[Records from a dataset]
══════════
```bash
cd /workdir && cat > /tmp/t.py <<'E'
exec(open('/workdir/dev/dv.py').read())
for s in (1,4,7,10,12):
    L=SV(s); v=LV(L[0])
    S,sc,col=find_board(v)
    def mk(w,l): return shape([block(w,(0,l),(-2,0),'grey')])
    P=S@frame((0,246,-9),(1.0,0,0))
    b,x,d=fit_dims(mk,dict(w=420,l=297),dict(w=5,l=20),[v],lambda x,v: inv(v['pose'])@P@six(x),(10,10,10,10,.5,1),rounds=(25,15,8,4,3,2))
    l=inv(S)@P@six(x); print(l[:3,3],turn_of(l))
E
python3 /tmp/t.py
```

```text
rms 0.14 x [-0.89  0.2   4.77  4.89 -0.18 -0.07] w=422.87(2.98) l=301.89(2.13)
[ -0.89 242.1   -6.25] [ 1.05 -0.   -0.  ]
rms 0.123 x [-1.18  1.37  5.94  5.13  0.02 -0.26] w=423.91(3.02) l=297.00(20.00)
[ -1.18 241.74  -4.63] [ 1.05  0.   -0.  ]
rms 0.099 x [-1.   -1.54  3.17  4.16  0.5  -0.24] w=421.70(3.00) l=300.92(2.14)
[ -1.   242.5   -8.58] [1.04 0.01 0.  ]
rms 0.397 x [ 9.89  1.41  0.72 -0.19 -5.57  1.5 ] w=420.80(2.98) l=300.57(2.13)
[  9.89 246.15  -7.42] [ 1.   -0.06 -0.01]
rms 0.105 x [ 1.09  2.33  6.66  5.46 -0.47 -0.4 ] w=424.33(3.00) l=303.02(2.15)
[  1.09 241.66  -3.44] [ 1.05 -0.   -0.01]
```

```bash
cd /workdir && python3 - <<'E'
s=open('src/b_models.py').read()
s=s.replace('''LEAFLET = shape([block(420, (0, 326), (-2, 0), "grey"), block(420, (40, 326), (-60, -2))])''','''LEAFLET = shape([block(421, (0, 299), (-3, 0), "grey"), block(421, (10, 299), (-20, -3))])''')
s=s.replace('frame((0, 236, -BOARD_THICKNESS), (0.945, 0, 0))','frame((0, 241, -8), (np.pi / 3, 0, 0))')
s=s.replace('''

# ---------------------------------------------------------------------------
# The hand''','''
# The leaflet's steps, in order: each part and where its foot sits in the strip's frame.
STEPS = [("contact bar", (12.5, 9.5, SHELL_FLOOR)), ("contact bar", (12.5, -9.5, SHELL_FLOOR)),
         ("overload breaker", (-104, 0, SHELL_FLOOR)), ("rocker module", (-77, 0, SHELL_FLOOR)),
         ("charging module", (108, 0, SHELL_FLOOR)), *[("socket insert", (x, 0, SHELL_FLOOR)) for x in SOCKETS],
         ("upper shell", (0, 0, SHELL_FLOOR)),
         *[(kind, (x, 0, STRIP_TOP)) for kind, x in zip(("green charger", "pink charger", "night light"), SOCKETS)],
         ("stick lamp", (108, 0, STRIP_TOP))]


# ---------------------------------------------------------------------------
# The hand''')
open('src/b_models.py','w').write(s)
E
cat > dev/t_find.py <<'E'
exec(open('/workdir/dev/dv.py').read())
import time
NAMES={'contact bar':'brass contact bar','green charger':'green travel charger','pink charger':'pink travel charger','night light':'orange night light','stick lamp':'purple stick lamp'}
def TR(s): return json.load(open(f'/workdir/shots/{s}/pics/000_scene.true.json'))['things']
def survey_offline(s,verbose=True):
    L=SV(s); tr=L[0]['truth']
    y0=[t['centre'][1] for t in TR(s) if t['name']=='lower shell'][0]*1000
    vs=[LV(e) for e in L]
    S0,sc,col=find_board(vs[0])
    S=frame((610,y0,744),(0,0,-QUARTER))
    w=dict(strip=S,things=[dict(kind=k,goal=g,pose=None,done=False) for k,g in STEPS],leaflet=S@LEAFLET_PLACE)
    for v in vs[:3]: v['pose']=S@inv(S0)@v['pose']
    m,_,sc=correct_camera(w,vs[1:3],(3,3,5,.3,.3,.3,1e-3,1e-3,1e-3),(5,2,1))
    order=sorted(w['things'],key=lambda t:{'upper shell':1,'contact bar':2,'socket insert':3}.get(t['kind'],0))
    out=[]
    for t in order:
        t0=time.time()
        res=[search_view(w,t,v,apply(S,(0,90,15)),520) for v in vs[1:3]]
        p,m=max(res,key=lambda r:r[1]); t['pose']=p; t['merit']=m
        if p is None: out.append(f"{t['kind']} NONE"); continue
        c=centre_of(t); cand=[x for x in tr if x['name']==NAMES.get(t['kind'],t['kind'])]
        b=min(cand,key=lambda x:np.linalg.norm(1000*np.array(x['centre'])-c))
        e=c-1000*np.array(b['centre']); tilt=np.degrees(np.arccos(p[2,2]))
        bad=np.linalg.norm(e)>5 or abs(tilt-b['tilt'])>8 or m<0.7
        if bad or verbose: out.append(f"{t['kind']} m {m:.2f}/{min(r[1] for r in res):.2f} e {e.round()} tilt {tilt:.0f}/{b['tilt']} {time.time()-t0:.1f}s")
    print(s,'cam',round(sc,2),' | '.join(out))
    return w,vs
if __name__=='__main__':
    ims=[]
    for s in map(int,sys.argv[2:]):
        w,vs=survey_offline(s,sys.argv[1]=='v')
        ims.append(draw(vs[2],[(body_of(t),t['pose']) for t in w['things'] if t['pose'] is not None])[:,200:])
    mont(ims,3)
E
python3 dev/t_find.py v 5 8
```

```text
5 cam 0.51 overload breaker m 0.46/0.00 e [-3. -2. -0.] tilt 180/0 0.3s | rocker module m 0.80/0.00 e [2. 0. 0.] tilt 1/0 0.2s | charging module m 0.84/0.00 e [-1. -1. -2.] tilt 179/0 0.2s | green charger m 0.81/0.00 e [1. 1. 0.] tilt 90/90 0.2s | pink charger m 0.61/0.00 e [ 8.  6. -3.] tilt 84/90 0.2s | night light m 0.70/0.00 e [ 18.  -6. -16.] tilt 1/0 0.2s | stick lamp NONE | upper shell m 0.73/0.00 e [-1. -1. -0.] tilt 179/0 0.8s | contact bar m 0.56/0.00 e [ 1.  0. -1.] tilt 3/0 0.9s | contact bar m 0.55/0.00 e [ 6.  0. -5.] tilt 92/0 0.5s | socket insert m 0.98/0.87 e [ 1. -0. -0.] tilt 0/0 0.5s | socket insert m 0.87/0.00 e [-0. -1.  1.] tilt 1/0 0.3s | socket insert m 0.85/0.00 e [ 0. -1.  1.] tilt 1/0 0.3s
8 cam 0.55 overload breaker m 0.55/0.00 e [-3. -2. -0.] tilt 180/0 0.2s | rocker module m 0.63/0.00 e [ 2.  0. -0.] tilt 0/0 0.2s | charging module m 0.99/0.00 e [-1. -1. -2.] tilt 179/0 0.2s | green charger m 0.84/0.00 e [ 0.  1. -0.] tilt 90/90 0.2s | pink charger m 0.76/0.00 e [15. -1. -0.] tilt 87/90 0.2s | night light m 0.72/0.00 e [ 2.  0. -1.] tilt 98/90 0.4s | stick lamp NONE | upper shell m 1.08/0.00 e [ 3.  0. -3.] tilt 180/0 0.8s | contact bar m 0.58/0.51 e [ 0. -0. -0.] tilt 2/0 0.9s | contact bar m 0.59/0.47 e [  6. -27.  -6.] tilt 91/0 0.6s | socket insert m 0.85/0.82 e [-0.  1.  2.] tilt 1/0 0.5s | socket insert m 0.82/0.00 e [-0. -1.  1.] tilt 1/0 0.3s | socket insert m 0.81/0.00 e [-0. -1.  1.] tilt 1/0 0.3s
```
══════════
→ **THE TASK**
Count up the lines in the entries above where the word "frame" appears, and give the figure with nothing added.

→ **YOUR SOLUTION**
4